Didirikan oleh Abu Nidal pada tahun 1974 setelah ia berpisah dari PLO, Organisasi Abu Nidal beroperasi di kamp-kamp pelatihan di Lebanon dan Libya. Jurnalis Inggris Patrick Seale, dalam bukunya tentang Abu Nidal, menceritakan sebuah insiden di Wina pada tahun 1988, saat ia bertemu dengan seorang wanita yang selamat dari serangan bandara:

“Saya menghadiri sebuah pesta yang diselenggarakan oleh Friends of Palestine dan terpesona oleh seorang wanita yang berbicara dengan penuh semangat tentang perjuangan Palestina. Seorang mantan menteri luar negeri Austria, yang juga hadir, memberi tahu saya bahwa ia adalah seorang penumpang di bandara Wina saat serangan itu terjadi," ungkapnya.

"Sebuah granat mendarat di kakinya tetapi gagal meledak. Meskipun demikian, ia tetap menjadi pendukung setia Palestina, dengan mengatakan, 'Mereka melakukan hal-hal ini karena putus asa. Saya semakin mendukung mereka sekarang.'”

Pada tahun 1987, Chaovali dan Ben Saadaoui dijatuhi hukuman penjara seumur hidup di Austria. Ben Saadaoui dibebaskan pada tahun 2008 setelah menjalani hukuman 22 tahun dan dilarang masuk kembali ke Austria selama sepuluh tahun.

Sementara itu, Chaovali menerima hukuman tambahan 19 tahun karena mencoba melarikan diri pada tahun 1995 dan keterlibatannya dalam insiden penyanderaan di penjara Graz-Karlau pada tahun 1996.
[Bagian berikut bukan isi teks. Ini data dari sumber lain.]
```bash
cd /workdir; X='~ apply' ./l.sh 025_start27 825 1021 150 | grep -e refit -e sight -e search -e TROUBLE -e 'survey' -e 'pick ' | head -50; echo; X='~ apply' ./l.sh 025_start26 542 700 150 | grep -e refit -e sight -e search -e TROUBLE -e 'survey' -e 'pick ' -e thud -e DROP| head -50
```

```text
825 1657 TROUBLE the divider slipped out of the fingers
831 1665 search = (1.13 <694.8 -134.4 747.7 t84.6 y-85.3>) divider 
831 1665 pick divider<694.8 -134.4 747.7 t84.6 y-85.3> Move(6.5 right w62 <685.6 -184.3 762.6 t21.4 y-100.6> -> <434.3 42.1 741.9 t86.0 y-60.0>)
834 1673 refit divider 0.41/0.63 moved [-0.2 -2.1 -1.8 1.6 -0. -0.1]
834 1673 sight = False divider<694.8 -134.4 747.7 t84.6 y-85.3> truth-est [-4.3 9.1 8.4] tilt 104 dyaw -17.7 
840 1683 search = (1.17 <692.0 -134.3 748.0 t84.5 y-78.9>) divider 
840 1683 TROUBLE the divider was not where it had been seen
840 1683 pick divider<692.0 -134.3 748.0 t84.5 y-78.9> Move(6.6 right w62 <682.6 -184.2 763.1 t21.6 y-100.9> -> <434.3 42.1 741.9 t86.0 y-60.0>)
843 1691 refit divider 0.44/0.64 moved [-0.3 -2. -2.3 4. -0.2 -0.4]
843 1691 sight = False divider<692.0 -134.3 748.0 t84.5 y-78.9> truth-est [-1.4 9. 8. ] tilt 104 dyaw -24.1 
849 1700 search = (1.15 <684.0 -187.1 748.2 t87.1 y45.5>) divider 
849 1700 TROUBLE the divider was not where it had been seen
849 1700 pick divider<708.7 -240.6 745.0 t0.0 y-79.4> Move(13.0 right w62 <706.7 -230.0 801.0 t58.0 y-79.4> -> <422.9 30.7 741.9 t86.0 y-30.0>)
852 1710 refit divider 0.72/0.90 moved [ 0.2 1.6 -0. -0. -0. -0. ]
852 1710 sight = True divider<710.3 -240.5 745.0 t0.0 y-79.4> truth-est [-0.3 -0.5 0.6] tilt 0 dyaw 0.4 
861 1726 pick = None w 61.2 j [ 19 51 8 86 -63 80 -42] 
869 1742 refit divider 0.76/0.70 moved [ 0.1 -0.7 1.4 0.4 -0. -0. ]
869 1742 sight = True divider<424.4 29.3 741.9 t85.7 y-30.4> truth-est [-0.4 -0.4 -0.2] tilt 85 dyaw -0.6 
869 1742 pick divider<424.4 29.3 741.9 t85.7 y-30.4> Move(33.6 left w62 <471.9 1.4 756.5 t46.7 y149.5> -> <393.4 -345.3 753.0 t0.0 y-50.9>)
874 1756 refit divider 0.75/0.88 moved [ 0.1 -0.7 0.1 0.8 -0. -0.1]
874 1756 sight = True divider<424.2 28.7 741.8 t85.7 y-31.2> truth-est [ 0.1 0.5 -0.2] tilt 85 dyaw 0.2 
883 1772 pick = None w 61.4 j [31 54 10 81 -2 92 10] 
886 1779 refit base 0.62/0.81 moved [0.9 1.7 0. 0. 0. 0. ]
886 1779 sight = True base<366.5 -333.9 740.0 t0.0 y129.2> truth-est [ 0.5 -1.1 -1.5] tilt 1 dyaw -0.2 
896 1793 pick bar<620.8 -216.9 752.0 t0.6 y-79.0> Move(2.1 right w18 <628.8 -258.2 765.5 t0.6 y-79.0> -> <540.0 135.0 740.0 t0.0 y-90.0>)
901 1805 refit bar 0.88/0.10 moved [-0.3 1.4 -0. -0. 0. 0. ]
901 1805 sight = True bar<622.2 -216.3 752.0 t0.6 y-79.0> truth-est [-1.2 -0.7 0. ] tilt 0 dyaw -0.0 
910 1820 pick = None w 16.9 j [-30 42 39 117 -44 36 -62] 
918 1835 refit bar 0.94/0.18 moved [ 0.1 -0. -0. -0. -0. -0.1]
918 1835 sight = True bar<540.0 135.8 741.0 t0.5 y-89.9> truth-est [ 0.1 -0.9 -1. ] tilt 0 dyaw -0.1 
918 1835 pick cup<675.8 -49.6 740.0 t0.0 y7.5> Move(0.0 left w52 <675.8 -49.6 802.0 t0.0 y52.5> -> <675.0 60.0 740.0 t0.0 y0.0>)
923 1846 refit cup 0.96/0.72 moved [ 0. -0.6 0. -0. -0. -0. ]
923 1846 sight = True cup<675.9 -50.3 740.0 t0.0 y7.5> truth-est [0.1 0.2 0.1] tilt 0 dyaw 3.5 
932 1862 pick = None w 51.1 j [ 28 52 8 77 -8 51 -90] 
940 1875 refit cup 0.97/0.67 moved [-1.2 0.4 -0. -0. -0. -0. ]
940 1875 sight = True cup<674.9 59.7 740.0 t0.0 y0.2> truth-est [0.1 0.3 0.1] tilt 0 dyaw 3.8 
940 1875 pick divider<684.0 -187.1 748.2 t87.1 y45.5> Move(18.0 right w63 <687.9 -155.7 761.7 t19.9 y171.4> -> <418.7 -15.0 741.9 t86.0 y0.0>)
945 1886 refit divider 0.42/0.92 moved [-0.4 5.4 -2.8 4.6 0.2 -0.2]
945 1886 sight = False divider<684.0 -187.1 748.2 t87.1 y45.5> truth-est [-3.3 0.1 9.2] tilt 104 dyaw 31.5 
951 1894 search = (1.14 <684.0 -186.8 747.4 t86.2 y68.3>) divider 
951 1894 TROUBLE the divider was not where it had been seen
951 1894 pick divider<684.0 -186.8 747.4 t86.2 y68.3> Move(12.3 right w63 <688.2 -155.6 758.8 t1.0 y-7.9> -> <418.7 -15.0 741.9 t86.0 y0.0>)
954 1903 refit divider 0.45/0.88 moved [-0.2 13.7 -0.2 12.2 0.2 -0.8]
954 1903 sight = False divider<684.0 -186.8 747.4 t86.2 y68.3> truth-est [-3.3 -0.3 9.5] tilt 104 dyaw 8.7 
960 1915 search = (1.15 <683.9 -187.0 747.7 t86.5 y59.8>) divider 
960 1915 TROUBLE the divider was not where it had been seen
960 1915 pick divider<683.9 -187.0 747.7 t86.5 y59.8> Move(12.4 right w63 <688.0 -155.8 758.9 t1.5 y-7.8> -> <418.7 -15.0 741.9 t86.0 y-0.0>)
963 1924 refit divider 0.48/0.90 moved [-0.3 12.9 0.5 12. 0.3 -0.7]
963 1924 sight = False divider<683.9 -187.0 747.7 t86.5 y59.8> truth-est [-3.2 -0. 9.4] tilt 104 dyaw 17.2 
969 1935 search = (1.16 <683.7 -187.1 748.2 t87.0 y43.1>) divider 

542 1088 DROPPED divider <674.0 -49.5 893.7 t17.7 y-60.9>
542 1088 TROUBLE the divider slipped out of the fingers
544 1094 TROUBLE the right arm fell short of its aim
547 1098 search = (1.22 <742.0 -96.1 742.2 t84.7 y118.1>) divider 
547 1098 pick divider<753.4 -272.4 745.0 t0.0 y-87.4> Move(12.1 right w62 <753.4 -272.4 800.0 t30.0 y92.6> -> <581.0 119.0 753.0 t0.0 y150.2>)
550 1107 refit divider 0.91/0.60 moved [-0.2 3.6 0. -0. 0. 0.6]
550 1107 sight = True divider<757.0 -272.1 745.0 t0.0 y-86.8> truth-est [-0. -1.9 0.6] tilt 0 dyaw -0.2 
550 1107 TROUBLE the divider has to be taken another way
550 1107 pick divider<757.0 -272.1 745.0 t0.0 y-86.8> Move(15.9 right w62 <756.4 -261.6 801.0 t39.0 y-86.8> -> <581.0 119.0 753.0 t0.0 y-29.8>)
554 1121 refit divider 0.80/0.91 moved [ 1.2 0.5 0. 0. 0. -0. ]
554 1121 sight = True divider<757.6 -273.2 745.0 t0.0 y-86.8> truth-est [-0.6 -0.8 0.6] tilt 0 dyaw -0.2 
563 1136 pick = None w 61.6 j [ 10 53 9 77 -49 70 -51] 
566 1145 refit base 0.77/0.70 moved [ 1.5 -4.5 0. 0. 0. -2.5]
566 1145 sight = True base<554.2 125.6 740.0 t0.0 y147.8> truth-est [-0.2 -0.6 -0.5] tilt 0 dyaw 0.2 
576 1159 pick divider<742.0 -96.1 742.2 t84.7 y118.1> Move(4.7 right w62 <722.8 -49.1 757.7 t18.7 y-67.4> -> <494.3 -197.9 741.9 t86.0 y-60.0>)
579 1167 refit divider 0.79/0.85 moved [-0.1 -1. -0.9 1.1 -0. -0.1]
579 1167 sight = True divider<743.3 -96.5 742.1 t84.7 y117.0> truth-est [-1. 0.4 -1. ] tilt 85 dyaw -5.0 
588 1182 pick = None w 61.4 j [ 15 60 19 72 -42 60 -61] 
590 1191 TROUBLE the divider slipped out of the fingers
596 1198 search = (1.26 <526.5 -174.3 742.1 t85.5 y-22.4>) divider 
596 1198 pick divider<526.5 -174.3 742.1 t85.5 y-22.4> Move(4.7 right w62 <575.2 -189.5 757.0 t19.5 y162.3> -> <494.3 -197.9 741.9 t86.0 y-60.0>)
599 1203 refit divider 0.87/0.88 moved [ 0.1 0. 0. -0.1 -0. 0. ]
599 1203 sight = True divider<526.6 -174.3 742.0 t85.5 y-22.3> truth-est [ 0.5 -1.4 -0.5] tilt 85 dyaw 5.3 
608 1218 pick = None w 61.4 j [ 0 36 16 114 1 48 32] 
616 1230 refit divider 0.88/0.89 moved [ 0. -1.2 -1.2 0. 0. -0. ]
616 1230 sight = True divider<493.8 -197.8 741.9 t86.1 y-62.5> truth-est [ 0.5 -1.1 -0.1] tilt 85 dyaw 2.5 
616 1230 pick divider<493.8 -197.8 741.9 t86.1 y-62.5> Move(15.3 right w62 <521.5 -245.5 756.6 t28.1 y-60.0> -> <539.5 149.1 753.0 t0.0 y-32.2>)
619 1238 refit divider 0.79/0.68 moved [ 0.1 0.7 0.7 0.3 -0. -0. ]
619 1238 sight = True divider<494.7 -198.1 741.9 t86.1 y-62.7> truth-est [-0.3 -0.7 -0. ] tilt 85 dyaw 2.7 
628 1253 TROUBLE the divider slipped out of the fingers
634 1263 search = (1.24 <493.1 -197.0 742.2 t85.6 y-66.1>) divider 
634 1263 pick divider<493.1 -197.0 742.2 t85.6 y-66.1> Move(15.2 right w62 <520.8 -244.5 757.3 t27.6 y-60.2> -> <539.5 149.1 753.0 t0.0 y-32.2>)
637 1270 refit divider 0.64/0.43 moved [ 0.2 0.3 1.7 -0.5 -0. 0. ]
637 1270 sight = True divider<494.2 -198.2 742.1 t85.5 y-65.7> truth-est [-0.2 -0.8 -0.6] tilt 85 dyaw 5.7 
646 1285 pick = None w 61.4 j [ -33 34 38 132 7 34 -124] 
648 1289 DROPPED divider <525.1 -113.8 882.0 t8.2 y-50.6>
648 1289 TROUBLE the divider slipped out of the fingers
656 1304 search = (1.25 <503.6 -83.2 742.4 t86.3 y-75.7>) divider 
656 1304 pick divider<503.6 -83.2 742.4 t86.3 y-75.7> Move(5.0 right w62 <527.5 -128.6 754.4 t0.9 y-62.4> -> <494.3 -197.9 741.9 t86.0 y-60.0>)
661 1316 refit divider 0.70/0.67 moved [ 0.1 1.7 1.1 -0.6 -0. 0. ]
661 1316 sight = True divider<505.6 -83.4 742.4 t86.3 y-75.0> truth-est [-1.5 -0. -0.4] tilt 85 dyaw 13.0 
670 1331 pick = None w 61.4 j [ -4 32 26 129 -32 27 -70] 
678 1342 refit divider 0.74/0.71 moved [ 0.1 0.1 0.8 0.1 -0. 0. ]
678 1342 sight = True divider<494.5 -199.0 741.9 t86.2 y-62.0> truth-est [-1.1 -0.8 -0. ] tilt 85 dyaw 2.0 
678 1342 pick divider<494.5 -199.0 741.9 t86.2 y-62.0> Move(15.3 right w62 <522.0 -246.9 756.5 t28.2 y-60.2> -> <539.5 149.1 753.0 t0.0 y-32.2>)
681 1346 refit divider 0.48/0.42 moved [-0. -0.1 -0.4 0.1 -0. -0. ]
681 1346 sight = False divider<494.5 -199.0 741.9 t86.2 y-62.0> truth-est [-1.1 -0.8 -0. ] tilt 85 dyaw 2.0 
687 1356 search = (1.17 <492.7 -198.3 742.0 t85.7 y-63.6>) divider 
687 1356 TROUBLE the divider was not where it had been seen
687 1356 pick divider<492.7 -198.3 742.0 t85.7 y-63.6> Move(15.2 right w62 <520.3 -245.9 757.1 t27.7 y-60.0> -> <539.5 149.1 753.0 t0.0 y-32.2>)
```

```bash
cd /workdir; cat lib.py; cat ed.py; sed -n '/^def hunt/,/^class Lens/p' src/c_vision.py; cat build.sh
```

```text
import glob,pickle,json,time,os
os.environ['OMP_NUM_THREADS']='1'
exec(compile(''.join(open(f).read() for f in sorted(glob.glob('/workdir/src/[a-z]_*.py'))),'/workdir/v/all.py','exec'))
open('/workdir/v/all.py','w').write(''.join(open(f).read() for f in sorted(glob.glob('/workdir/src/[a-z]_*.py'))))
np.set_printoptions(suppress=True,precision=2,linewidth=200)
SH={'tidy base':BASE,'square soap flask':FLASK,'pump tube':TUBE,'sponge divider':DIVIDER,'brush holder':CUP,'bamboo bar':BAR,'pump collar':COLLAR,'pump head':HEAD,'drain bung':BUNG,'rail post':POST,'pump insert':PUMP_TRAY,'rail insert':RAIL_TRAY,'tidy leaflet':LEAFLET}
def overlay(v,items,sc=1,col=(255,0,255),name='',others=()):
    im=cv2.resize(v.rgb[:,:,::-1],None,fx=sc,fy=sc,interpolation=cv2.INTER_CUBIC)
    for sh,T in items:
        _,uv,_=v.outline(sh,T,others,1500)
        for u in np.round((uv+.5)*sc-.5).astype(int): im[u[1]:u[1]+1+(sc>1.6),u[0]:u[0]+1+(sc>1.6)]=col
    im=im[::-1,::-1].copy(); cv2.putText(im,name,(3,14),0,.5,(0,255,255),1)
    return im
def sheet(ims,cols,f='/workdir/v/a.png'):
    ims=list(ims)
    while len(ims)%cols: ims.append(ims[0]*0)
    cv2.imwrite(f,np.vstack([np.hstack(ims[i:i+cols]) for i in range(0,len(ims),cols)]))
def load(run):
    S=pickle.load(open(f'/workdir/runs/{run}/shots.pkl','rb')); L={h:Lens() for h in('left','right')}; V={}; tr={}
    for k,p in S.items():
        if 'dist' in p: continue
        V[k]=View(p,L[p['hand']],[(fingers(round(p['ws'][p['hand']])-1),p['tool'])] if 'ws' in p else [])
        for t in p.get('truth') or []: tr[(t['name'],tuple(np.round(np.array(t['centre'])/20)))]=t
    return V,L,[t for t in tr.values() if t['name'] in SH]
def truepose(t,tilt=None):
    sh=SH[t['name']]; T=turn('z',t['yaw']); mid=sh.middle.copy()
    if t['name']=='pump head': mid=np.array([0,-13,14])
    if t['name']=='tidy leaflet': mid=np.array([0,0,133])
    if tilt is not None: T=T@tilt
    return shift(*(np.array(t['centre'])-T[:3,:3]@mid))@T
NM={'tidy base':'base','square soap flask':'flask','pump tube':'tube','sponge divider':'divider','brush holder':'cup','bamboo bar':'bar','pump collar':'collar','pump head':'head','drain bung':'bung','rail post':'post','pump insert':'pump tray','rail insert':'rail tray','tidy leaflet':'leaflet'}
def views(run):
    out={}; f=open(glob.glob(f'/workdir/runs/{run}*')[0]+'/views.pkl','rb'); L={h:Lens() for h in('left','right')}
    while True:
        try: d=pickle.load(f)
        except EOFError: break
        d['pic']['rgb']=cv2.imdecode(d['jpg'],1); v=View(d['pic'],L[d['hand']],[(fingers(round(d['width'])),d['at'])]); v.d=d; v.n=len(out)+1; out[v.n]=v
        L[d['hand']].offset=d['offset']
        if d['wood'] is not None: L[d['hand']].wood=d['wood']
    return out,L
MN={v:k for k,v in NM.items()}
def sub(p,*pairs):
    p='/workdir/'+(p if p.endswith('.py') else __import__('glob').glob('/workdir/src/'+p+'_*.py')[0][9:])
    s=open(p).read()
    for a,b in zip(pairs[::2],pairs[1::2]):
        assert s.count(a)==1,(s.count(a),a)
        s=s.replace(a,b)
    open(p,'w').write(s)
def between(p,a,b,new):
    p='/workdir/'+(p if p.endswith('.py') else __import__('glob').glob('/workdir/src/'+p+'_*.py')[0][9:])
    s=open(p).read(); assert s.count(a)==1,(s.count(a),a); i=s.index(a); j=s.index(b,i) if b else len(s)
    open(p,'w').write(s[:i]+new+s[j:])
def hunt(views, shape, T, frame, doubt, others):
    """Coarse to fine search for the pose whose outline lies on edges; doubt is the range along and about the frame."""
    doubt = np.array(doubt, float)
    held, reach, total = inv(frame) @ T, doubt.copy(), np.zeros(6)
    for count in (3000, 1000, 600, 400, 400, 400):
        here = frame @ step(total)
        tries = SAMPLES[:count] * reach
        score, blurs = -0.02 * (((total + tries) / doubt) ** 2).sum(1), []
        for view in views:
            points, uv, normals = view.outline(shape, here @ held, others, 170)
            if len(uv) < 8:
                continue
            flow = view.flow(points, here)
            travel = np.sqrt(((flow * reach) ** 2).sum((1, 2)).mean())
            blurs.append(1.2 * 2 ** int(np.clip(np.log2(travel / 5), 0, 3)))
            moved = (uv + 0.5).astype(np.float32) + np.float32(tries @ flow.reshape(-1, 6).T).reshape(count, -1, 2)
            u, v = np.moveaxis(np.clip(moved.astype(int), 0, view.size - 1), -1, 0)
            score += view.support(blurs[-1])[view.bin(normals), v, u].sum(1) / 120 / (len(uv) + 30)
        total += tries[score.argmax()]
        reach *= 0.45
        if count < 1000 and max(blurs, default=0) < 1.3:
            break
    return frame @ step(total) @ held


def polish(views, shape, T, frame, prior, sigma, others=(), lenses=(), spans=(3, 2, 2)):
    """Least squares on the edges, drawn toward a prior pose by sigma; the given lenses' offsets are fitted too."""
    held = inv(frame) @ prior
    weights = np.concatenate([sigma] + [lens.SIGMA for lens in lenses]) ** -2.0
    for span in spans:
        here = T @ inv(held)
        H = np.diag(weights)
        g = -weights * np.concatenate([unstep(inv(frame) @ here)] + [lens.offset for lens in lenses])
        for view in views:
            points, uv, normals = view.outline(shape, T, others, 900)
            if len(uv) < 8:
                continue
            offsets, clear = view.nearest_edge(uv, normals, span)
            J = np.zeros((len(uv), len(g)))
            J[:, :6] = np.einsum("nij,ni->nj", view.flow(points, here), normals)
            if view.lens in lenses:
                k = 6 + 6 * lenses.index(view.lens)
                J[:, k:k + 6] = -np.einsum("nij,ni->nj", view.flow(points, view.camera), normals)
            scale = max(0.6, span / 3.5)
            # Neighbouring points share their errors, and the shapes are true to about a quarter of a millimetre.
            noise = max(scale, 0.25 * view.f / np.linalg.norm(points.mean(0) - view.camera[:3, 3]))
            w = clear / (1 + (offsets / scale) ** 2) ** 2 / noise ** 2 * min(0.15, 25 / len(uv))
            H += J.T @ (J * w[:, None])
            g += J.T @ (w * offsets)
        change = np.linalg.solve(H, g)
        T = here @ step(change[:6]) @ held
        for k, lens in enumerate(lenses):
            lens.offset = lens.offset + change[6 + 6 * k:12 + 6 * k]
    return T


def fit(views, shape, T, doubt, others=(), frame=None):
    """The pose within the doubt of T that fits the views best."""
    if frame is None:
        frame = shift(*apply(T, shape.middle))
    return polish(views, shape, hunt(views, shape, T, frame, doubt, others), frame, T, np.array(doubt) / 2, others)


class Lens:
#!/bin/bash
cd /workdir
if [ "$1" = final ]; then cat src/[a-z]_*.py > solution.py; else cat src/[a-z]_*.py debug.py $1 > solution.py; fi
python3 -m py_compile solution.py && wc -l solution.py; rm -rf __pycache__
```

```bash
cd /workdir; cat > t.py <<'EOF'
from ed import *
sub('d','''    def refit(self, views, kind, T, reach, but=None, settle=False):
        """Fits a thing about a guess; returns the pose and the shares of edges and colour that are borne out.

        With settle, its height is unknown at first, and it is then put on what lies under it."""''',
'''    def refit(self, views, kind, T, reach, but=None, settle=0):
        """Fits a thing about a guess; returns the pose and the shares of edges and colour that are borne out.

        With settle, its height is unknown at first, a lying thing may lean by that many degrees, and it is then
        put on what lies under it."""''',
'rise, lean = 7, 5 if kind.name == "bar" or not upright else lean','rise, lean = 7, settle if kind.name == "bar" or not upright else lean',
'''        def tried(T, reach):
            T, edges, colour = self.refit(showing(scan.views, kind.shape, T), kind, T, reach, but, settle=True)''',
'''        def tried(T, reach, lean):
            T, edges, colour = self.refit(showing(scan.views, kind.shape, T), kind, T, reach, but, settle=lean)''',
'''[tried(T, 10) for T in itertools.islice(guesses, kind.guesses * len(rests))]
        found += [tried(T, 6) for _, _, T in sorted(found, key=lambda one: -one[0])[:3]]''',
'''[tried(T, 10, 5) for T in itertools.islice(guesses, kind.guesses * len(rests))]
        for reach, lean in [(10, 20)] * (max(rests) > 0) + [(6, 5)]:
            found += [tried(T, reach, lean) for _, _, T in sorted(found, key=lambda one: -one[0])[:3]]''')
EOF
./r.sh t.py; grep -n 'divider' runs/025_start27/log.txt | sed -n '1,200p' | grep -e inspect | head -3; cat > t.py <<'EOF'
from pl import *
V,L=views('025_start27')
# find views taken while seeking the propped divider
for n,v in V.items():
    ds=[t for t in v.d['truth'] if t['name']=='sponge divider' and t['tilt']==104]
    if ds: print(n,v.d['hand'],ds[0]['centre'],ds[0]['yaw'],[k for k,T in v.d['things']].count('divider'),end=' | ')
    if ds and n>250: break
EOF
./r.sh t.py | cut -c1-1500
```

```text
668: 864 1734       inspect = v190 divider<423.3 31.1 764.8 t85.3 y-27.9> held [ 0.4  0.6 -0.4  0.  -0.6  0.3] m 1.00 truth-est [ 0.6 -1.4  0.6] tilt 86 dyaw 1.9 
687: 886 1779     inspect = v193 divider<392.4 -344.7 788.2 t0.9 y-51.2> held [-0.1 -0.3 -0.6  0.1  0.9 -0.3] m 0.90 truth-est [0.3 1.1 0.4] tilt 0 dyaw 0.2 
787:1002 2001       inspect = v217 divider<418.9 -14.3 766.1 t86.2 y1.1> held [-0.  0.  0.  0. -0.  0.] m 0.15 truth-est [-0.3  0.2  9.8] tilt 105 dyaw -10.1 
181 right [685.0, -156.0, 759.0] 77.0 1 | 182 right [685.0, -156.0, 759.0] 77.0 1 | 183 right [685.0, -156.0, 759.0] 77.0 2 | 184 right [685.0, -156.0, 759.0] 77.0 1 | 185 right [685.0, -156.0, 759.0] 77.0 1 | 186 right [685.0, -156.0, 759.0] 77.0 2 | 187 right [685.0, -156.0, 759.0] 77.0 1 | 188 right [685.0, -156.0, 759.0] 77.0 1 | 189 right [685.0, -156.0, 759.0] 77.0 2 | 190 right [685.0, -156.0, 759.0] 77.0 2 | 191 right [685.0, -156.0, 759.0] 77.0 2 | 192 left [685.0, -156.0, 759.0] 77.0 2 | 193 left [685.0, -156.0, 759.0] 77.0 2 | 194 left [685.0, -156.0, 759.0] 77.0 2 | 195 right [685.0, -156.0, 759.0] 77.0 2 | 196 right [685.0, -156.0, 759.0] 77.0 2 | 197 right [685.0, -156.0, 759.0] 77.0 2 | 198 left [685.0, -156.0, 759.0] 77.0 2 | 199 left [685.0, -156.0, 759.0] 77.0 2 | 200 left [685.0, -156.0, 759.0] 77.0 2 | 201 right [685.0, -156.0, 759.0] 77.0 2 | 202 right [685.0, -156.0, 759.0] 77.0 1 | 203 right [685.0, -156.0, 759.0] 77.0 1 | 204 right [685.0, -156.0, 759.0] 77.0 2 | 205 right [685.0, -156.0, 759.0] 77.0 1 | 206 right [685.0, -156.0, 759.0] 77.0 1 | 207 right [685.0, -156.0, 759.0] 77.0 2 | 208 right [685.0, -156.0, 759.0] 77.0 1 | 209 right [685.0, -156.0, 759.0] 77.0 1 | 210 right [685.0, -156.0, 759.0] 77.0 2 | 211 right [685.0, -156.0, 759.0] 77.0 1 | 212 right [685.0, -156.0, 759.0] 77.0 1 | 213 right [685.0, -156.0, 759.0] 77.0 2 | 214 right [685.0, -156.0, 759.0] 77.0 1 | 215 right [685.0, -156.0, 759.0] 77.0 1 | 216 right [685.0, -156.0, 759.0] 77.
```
Abu Nidal sendiri meninggal dalam keadaan misterius di Baghdad pada tahun 2002, dengan beberapa laporan yang menyatakan bahwa ia dibunuh oleh dinas rahasia diktator Irak yang didukung Barat, Saddam Hussein.

Setelah 38 tahun di penjara Austria, Chaovali meninggal pada usia 64 tahun di penjara Stein, Austria Hilir, pada pagi hari Jumat, 13 September 2024.

Press TV melaporkan teman-teman dan pendukungnya mengatakan bahwa Chaovali dikenal karena keberaniannya dan komitmennya yang teguh terhadap perjuangan Palestina. Ia meninggal tanpa pernah melepaskan klaimnya atas kebebasan dan pembebasan Palestina dari pendudukan Israel.